Updated

Europe's Alpine region is going through its warmest period in 1,300 years, the head of an extensive climate study said Tuesday.

"We are currently experiencing the warmest period in the Alpine region in 1,300 years," Reinhard Boehm, a climatologist at Austria's Central Institute for Meteorology and Geodynamics said.

Boehm based his comments on the results of a project conducted by a group of European institutes between March 2003 and August 2006. Their aim was to reconstruct the climate in the region encompassing the Rhone Valley in France to the west, Budapest, Hungary to the east, Tuscany, Italy to the south and Nuremberg, Germany to the north over the past 1,000 years.

Boehm said the current warm period in the Alpine region began in the 1980s, noting that a similar warming occurred in the 10th and 12th centuries. However, the temperatures during those phases were "slightly under the temperatures we've experienced over the past 20 years."

Humans first had an impact on the global climate in the 1950s, Boehm said, noting that at first, the release of aerosols into the atmosphere cooled the climate. Since the 1980s, however, greenhouse gases such as carbon dioxide and methane have warmed it up, he said.

"It will undoubtedly get warmer in the future," Boehm said.

Sponsored by the European Union, the project sought to homogenize climate data collected in the Alpine region over the past 250 years. Climate reconstruction focused on seven parameters, including temperature, sunshine periods and cloud cover. Tree rings and ice core measurements were also taken into consideration.

The unseasonably warm weather this autumn has caused concern in Austria's ski resorts, where slopes are still largely covered in green grass instead of snow. Many, such as St. Anton am Arlberg, have had to postpone the start of their skiing season and some have tried attracting tourists with alternative programs, such as hiking.

Austrian ski resorts usually open at the end of November or early December.

Wilma Himmelfreundpointner, deputy director of the St. Anton Tourist Office, said the resort has the capability to cover 80 percent of its slopes with fake snow. But the current mild temperatures and sunshine make that an impossible option at the moment, she said.

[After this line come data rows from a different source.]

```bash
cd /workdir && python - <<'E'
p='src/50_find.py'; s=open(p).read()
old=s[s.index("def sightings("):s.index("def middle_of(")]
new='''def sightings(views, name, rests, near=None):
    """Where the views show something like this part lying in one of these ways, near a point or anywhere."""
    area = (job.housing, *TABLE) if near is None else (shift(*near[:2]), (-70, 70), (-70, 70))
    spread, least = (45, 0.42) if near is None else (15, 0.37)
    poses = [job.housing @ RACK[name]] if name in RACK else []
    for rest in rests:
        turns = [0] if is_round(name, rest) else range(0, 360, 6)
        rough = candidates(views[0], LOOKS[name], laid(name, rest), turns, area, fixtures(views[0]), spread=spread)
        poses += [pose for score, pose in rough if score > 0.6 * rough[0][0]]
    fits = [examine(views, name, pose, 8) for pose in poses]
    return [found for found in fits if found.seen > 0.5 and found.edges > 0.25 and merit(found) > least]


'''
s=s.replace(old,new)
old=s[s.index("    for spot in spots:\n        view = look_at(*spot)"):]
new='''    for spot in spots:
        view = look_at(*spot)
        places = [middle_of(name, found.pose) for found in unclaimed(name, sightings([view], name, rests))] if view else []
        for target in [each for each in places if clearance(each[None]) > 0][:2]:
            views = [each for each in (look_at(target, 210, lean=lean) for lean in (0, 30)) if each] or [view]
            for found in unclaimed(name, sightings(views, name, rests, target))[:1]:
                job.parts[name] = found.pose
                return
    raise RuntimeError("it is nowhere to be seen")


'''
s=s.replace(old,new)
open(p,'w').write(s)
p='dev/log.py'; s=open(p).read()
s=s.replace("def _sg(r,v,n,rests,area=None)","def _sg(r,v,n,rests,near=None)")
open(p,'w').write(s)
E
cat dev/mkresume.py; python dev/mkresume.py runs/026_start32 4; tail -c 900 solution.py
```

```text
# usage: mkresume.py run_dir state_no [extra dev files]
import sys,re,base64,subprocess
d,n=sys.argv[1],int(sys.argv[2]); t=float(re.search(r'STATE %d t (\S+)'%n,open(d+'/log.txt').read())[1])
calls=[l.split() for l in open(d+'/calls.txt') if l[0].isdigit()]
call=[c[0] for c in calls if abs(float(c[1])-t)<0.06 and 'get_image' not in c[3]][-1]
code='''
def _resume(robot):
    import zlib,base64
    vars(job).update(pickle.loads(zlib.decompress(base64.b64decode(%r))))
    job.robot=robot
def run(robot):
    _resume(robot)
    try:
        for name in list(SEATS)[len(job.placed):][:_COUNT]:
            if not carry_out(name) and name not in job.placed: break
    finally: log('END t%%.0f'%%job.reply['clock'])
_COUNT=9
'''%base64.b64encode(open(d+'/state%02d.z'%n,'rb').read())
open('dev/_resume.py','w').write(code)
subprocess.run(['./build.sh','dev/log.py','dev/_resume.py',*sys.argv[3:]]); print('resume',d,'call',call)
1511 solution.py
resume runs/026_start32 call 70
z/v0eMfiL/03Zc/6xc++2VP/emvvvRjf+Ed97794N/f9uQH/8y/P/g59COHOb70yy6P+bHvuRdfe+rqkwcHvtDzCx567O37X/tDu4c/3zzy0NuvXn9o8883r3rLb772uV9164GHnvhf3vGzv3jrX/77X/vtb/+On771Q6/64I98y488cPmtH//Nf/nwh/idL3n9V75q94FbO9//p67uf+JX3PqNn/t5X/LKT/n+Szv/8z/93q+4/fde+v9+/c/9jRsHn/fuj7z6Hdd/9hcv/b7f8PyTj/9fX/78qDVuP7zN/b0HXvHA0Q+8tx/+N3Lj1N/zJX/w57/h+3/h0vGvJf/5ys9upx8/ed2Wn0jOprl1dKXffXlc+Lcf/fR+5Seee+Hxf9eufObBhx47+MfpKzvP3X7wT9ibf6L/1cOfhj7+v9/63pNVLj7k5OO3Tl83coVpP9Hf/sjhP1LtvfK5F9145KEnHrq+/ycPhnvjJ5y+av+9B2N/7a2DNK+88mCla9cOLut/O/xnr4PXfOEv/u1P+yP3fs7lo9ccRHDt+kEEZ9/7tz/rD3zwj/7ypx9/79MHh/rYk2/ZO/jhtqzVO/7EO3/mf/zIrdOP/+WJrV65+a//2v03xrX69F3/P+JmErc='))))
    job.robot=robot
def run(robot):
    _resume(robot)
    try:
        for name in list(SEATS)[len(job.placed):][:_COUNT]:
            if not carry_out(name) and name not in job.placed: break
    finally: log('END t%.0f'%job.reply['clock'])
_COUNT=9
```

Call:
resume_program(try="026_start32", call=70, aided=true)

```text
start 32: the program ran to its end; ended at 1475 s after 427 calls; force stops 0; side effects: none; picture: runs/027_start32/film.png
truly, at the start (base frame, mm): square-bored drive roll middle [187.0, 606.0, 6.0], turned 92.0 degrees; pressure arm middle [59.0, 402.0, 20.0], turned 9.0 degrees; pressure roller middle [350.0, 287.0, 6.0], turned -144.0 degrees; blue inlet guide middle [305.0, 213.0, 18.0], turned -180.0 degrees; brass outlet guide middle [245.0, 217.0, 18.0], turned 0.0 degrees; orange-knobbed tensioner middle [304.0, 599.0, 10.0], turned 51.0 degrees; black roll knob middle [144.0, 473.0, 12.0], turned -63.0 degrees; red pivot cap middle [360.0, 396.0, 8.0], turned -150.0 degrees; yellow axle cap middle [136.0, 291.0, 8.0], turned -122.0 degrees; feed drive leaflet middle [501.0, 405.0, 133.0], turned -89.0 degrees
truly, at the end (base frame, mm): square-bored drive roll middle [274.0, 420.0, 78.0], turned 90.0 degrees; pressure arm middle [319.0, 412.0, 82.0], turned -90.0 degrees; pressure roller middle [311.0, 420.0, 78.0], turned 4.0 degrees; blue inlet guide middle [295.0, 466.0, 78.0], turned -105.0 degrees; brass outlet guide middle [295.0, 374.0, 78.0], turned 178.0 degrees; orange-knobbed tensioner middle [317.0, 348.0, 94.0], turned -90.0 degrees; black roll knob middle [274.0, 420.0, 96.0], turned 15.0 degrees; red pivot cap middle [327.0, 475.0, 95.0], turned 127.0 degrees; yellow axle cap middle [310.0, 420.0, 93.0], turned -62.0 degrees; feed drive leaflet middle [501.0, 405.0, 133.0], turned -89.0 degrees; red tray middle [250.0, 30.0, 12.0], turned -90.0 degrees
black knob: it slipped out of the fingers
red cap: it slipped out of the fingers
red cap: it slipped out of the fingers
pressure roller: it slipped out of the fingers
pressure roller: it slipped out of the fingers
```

"What can you do? One can't change the weather," Himmelfreundpointer said, adding some tourists go on day trips to nearby glaciers in order to ski.

In some cases, organizers have had to be creative to make sure their events take place as planned.

In Hochfilzen, Tyrol, organizers of an upcoming international race went to the Grossglockner — Austria's highest mountain — to get snow they needed to prepare their track.

It took about five days to truck between 7,000 and 8,000 cubic meters (9,200 - 10,500 cubic yards) of snow from the Grossglockner, said organizer Thomas Abfalter.